Hello !
Thank you for posting on Microsoft Learn Q&A.
In your case, I recommend that you use a mapping data flow.
Start by creating an Excel dataset pointing to ADLS, with parameters:
- pFolder, pFileName (path to the file)
- pSheet
- pHeaderRow (the row number where the second header line begins , the one with part number, description, on hand…)
In the dataset, set:
- firstRowAsHeader = true
-
range = @{format('{0}!A{1}:H1048576', dataset().pSheet, dataset().pHeaderRow)}
You can adjust the end column/row for your sheet since this skips the decorative rows and uses the second header line as the header.
Why you should start at the second header line? Because the Excel connector can only use one header row. The first line would cause duplicates like on hand twice, starting at the second line gives you stable column positions.
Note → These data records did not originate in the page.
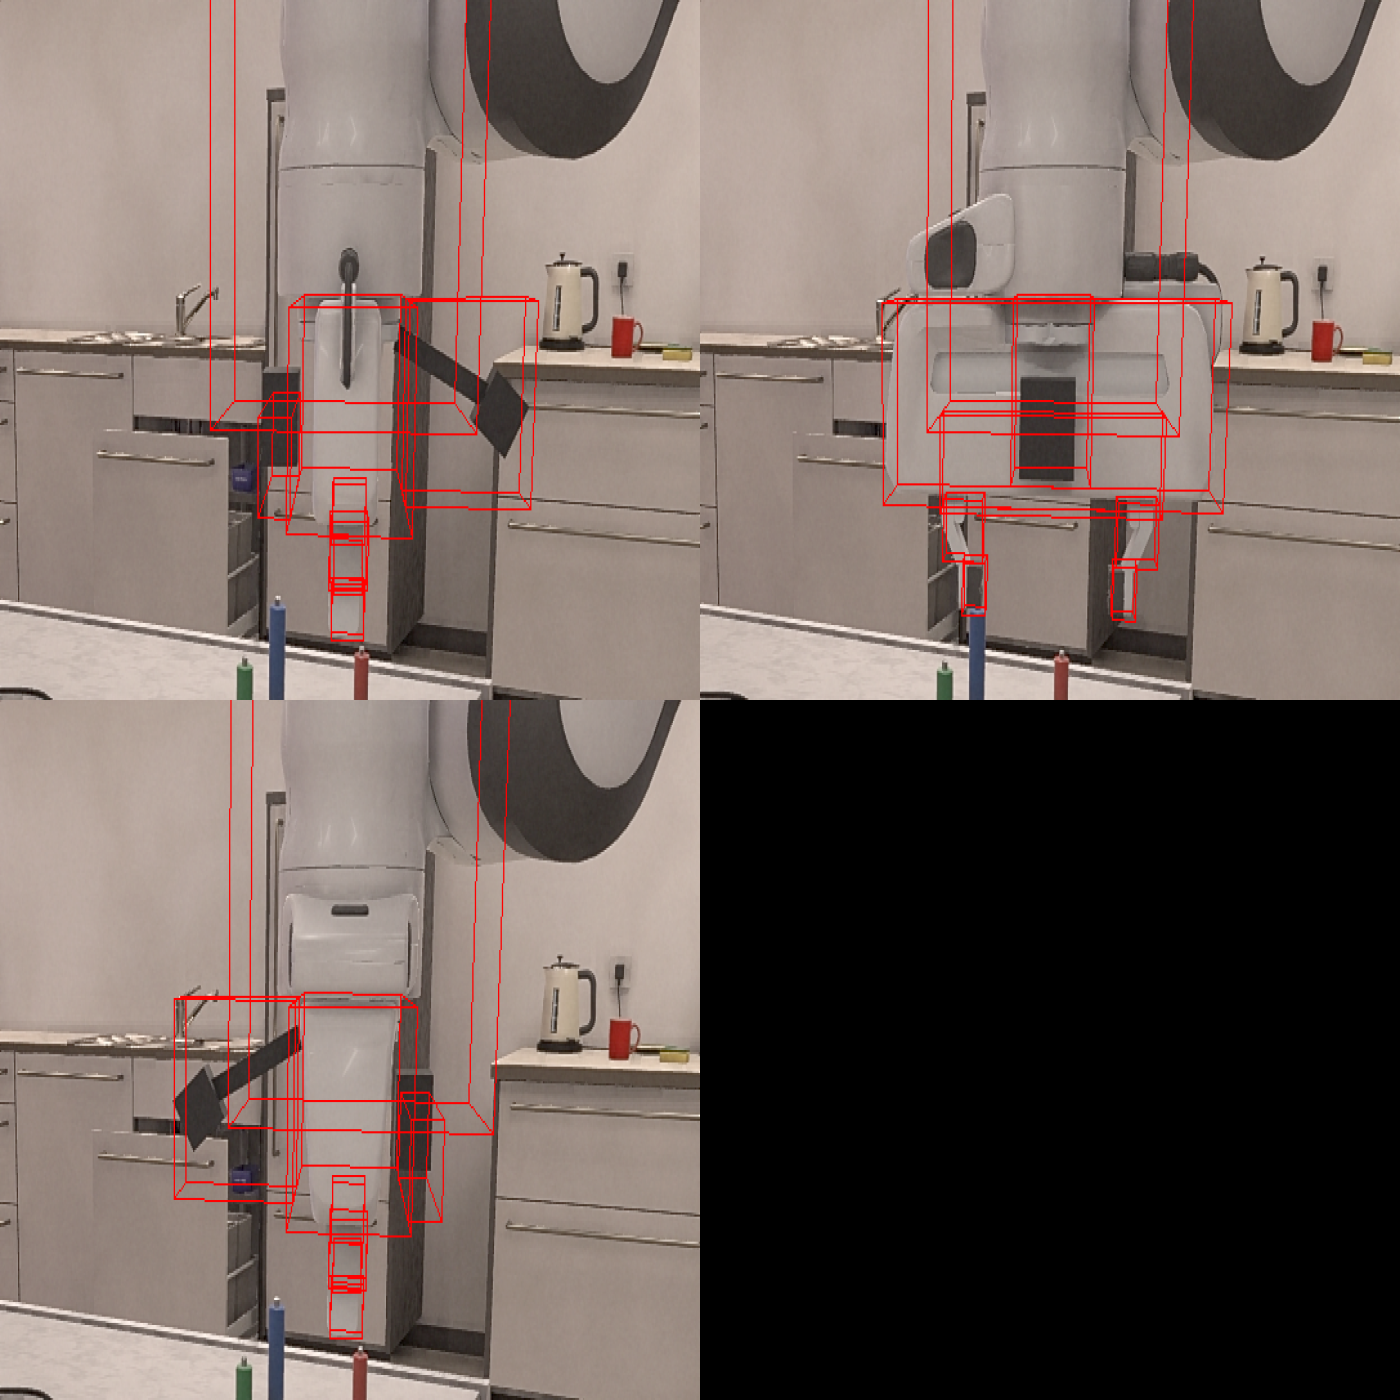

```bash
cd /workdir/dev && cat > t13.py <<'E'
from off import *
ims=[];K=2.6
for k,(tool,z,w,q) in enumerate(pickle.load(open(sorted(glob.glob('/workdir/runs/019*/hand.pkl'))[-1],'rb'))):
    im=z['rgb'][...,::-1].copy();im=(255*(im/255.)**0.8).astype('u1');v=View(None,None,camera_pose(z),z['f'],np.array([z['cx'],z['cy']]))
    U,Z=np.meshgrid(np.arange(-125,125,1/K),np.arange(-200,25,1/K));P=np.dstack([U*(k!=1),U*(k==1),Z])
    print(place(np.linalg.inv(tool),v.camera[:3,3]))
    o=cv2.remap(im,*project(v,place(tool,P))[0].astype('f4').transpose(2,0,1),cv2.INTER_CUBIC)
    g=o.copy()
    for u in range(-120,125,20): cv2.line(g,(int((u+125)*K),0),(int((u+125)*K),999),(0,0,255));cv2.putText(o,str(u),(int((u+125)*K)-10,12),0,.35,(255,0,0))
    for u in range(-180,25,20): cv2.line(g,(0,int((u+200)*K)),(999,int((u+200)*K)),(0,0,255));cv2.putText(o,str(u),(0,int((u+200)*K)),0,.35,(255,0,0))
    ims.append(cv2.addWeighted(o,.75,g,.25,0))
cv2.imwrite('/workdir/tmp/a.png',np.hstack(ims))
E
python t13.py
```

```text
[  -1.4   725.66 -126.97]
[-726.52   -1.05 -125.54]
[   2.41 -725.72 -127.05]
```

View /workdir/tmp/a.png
Then for the pipeline orchestration :
Get Metadata on the ADLS folder to list .xlsx files.
- ForEach file to call a mapping data flow activity, pass the dataset parameters (pFolder, pFileName, pSheet, pHeaderRow). If the header row varies per file, keep a small control table (FilePattern, HeaderRow) in SQL and Lookup it before the ForEach.
In your mapping data flow:
Source
- Use the Excel dataset above.
- You’ll likely get columns like: Part Number, Description, On Hand, Available, On Order, On Hand1, Available1, On Order1 (ADF deduplicates the duplicate names by appending 1.)
Select / Rename (flatten headers) rename to your final names by position:
Part Number → Material Part Number
Description → Material Description
On Hand → B2B OnHand
Available → B2B Available
On Order → B2B OnOrder
On Hand1 → B2C OnHand
Available1 → B2C Available
On Order1 → B2C OnOrder
If your amounts might be text with symbols you need to create eight derived columns that produce decimal values :
toDecimal(
iif(
isNull(toString(col)) || trim(toString(col)) == '',
null(),
replace(
regexReplace(
// turn "(120)" into "-120"
iif(rLike(toString(col), '^\(.*\)$'),
concat('-', regexReplace(toString(col), '[\(\)]', '')),
toString(col)
),
'[^0-9\.\-]', // keep digits, dot, minus; drop currency signs, spaces, commas
''
),
',', '' // extra safety if commas slip through
)
)
)
Apply that to each of:
- B2B OnHand, B2B Available, B2B OnOrder,
- B2C OnHand, B2C Available, B2C OnOrder.
Then in the sink (Azure SQL Database)
- Table: dbo.Inventory
- Mapping: map your renamed columns directly to:
- [Material Part Number]
- [Material Description]
- [B2B OnHand], [B2B Available], [B2B OnOrder]
- [B2C OnHand], [B2C Available], [B2C OnOrder]
and don't forget to set table action to allow insert with the option of pre SQL = TRUNCATE TABLE dbo.Inventory if you’re doing a full refresh.